Making our de facto national ID card work
26 February, 2002
category: Biometrics, Education, Government
WASHINGTON, Feb. 26 (UPI) – In my flights since the Sept. 11 terrorist attacks, I have been impressed by the careful pre-boarding inspection of passengers’ identification documents. For more than 80 percent airline passengers, the document of choice is either a state driver’s license or state non-driver photo ID, which has effectively made the driver’s license our de facto national ID card.
But I have also been discouraged because so much security effort is devoted to such a defective document.
There has been a good deal of discussion since the attacks about establishing a national ID card. Voices as diverse as high-tech mogul Larry Ellison and Harvard Law Professor Alan Dershowitz have called for such a document, while a poll taken soon after the attacks found that 70 percent of Americans support a national ID.
But the debate over whether we need a national ID is moot – we already have one. It just doesn’t work very well, but is trusted widely enough to be dangerous. The most workable solution is not to create a new national ID card, but rather to ensure that the one we already have actually works.
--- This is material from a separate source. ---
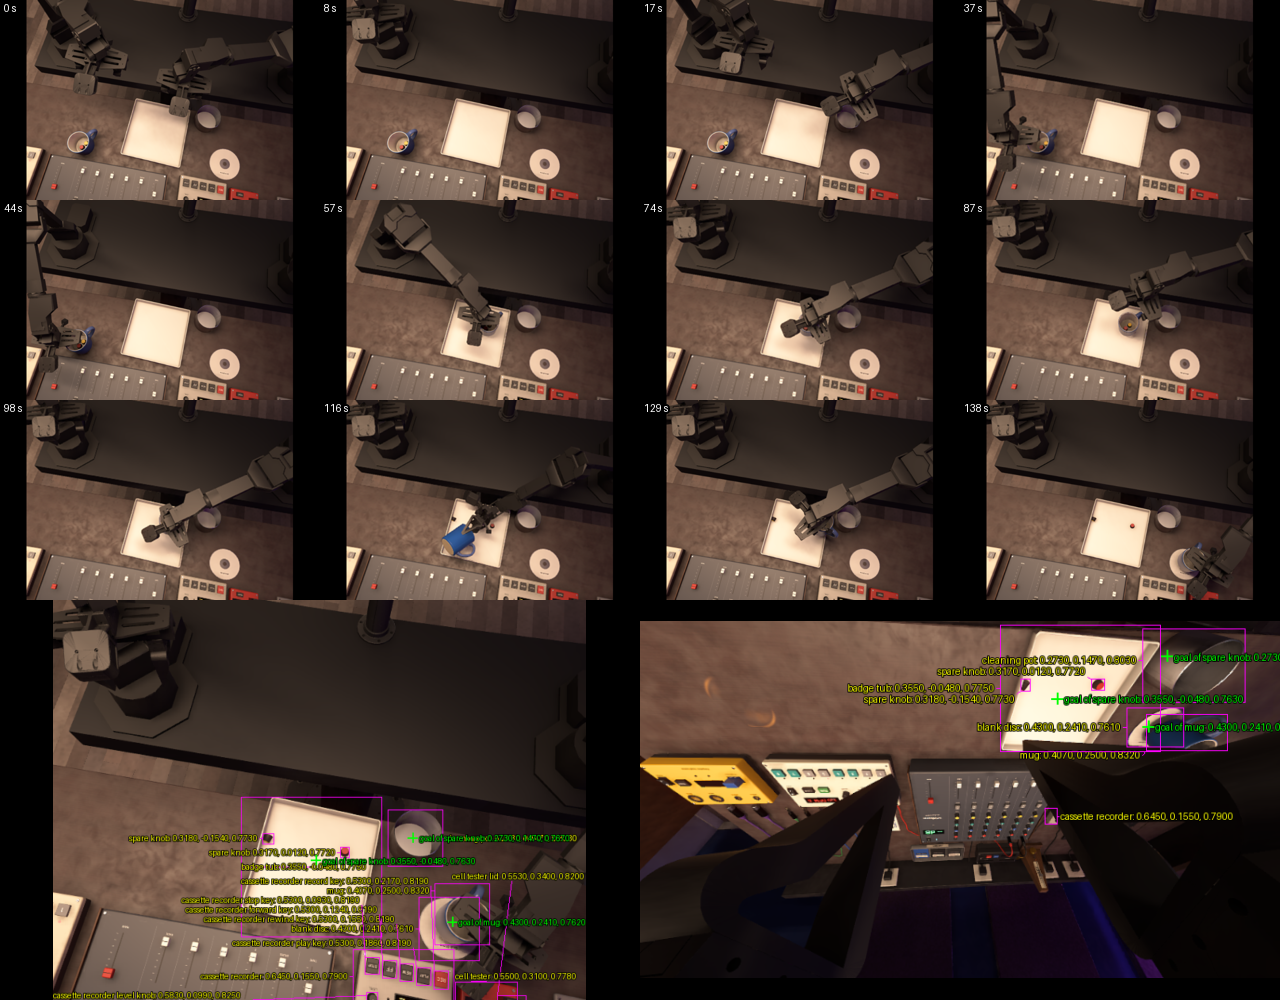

Sept. 11 showed that the United States needs a reliable, secure national ID right away. The forged or fraudulently obtained driver’s license allows alien terrorists and criminals to board airliners, get jobs, rent motor vehicles and small aircraft, and buy ammunition. Licenses also help foreign terrorists draw on public archives and libraries, open bank accounts and receive money from abroad, enter training programs and obtain other documents that support their falsified identities.
Few observers familiar with the process were shocked that the hijackers had little trouble getting driver’s licenses.
There are lots of reasons why driver’s licenses are not currently adequate to serve as our national ID card. To begin with, 50 states and various territories issue them, and each jurisdiction’s document is different from the next. Despite a campaign by the American Association of Motor Vehicle Administrators for more uniformity, the formats, security features and databases of state licenses vary wildly. A majority do not require the Social Security number. Only a handful use biometrics, usually fingerprints. And there is a hodgepodge of mutually incompatible formulas for assigning unique numbers to drivers.
Nor is lack of uniformity the only problem. Income generated by licensing fees and customer service has taken priority over the reliability of the product. The authority to issue licenses is often delegated to county clerks, who often lack the tools, experience, or training to assess the dizzying array of supporting documents submitted by applicants.
Nearly 40 states issue licenses “over the counter,” allowing no time for careful background checks. Professional immigrant smugglers seek these lenient jurisdictions and route their clients to them. And heavy political pressure has resulted in many states’ issuing drivers licenses to illegals as a matter of policy. It is difficult to imagine an approach that would be more helpful to terrorists or anyone else who wishes to easily create a false identity.
But for all its faults, the driver’s license is the best prospect for quickly upgrading our national ID system. The issuing offices, personnel, and much of the data needed for rapid enrollment are already in place. Americans already are used to paying for their licenses and renewing them regularly with updated photos. Other options would be costly and slow to install, such as reissuing the Social Security card as a high-tech, tamper-proof document.
This approach – not reinventing the wheel – was endorsed at a congressional hearing late last year by former House Speaker Newt Gingrich, former Sen. Alan Simpson, and others. Congress already recognized this in 1996, when it mandated certain uniform standards for state driver’s licenses and universal use of the Social Security number.
While the law was later killed by a coalition of privacy and states-rights interests, now is a good time to reopen and expand it. Technologically and politically, it is feasible for Washington to mandate uniform standards for a machine-readable driver’s license that requires a verified Social Security number and features electronic storage of digitized personal data (including a fingerprint), and which is part of a central, national file of people with driver’s licenses.
Some states are already tightening driver’s license rules for non-citizens. But the rule of “garbage-in/garbage out” still applies. The enrollment of millions will require painstaking scrutiny and the rapid exchange of information among state and federal agencies to authenticate birth certificates, immigration papers, and other basic, but easily falsified, documents. Washington will need to provide the states financial support in this effort.
No single policy change is going to eliminate the terrorist threat. But by improving the existing system for issuing and tracking driver’s licenses, we can enhance security without creating a costly new bureaucracy or infringing upon the rights of American citizens.
(David Simcox is chairman of the Washington.-based Center for Immigration Studies.)